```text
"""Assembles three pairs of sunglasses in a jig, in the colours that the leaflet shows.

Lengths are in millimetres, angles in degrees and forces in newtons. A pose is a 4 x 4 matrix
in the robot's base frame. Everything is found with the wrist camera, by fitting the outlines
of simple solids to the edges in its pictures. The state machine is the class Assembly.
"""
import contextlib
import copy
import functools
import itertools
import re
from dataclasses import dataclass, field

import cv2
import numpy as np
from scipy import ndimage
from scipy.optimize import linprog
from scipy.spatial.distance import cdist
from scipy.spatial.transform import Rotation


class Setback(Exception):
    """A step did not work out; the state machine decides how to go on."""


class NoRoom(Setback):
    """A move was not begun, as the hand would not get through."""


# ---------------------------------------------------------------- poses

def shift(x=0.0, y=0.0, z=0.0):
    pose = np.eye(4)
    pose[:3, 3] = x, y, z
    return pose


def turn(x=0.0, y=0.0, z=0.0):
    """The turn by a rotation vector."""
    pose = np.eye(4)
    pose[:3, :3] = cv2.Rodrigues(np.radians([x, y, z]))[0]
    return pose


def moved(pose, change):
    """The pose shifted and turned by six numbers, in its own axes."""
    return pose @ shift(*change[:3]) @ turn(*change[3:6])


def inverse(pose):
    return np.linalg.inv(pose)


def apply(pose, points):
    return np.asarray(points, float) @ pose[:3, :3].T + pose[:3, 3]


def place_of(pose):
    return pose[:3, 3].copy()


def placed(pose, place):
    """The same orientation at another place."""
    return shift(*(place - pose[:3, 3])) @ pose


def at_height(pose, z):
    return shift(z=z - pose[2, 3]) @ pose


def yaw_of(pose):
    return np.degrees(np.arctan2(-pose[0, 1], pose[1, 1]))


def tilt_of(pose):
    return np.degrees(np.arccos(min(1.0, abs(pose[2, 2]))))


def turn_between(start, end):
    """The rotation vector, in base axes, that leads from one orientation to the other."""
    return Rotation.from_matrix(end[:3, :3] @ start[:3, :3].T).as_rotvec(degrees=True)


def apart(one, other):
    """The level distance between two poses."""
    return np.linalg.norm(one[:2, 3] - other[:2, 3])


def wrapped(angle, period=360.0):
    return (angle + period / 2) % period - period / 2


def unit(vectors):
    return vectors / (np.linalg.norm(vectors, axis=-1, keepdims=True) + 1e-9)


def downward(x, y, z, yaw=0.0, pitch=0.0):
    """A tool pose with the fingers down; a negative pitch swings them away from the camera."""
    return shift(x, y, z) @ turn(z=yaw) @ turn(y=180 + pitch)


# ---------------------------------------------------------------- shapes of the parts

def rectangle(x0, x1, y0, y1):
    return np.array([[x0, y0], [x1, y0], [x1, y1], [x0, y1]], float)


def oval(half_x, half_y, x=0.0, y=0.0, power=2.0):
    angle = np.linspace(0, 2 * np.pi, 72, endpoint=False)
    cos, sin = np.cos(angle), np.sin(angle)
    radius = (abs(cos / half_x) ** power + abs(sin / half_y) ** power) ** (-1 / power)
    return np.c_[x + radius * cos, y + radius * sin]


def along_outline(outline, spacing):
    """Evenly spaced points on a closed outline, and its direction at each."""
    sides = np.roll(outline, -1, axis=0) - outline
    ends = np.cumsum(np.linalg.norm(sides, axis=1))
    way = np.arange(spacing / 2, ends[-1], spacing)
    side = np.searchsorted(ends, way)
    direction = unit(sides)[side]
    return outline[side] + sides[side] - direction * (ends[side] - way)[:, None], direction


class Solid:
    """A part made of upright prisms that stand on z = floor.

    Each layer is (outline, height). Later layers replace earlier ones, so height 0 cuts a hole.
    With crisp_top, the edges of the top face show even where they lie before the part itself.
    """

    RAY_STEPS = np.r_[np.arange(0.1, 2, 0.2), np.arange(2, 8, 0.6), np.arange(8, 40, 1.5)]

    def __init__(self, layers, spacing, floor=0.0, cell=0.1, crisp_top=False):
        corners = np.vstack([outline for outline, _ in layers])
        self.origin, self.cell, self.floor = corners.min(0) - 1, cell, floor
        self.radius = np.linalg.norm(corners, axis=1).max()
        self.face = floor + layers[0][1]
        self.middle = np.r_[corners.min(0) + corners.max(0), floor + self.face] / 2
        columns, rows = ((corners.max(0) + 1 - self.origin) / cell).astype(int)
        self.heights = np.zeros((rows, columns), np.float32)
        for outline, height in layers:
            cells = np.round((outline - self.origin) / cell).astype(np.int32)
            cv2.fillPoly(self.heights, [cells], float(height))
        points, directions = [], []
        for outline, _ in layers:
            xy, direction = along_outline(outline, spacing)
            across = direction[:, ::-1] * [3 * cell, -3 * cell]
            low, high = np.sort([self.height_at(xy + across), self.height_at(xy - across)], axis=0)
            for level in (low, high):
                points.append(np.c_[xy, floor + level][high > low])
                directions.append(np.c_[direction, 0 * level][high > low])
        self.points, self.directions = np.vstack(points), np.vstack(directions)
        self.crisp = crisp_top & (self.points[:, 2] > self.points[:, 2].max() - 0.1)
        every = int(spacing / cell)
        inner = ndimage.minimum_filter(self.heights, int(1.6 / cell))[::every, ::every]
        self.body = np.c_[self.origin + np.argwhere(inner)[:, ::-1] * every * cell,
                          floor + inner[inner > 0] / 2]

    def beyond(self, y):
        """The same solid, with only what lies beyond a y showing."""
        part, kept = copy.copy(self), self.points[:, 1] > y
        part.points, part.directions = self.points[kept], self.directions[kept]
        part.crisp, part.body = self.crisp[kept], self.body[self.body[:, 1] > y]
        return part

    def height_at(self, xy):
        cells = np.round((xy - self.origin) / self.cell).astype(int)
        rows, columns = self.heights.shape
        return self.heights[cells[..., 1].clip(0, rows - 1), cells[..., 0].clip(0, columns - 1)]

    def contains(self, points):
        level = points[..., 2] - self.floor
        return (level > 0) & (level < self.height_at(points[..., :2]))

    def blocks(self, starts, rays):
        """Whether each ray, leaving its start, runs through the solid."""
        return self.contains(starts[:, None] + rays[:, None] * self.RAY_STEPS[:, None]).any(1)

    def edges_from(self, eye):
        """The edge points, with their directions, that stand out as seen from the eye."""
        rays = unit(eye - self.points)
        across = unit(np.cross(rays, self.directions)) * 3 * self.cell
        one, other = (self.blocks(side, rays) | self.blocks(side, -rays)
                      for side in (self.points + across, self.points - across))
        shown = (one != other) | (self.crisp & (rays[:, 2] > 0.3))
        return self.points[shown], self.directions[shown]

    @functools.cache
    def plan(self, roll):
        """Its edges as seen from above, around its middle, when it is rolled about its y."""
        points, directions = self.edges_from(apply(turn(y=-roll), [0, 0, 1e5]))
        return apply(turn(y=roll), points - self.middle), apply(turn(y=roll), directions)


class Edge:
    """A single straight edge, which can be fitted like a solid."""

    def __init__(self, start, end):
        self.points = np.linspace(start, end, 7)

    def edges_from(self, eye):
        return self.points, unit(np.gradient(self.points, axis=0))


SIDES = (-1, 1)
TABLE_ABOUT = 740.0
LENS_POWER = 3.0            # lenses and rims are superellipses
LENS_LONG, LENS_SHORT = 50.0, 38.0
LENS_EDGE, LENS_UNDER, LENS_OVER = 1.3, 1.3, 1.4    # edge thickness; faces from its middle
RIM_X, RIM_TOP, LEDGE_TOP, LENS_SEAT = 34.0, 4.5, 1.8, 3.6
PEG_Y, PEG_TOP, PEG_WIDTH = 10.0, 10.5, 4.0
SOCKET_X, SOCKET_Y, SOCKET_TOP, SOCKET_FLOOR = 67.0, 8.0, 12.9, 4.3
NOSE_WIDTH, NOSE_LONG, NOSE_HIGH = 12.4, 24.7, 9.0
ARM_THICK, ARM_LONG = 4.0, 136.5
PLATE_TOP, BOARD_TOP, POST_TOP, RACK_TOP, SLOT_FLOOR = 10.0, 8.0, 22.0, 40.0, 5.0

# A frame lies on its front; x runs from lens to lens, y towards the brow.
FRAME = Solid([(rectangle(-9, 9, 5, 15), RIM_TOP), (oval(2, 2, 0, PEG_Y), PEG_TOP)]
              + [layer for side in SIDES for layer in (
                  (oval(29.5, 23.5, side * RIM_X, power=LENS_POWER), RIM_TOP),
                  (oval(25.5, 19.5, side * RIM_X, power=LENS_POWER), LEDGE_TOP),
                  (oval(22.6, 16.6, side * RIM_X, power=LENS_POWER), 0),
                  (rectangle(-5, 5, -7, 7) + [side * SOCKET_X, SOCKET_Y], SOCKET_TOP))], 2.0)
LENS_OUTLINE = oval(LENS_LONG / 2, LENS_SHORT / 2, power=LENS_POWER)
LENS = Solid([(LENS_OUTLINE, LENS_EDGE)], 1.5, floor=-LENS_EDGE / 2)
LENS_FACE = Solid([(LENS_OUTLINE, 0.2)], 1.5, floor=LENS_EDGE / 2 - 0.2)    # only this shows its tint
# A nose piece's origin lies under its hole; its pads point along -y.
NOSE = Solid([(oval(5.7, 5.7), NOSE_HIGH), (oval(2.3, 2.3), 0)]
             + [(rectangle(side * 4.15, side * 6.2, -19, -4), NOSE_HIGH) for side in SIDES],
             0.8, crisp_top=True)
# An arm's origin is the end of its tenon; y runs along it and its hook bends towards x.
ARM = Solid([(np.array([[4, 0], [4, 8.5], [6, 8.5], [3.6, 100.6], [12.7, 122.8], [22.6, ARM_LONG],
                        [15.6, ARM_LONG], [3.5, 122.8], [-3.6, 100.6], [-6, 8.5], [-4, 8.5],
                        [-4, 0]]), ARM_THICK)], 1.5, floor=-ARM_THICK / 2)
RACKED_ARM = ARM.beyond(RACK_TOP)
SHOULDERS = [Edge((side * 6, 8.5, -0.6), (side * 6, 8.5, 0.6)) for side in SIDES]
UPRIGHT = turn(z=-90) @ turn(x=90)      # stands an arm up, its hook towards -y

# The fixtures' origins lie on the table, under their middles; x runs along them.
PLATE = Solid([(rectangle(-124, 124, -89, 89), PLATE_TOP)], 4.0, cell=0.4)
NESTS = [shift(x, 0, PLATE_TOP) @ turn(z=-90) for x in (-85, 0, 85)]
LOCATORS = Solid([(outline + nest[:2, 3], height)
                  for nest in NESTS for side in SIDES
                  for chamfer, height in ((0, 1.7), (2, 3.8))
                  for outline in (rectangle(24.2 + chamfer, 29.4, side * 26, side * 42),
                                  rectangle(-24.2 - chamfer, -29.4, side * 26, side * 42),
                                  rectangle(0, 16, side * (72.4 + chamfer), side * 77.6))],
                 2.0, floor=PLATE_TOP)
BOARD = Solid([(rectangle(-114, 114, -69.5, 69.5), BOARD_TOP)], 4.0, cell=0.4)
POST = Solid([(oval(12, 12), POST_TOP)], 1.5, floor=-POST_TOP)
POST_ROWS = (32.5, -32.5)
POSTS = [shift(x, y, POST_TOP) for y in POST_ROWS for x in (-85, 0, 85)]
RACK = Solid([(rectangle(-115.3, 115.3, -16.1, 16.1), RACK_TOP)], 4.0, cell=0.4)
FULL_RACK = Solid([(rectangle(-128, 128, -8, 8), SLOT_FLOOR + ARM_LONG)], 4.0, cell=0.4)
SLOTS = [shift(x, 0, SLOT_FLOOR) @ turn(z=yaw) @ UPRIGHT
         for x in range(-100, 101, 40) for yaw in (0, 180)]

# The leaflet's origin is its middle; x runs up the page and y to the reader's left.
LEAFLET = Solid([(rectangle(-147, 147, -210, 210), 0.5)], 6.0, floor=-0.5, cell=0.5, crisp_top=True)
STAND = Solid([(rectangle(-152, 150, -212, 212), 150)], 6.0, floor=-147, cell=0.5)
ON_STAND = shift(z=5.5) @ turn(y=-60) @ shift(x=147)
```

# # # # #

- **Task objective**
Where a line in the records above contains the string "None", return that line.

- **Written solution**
    return outline[side] + sides[side] - direction * (ends[side] - way)[:, None], direction
        return self.contains(starts[:, None] + rays[:, None] * self.RAY_STEPS[:, None]).any(1)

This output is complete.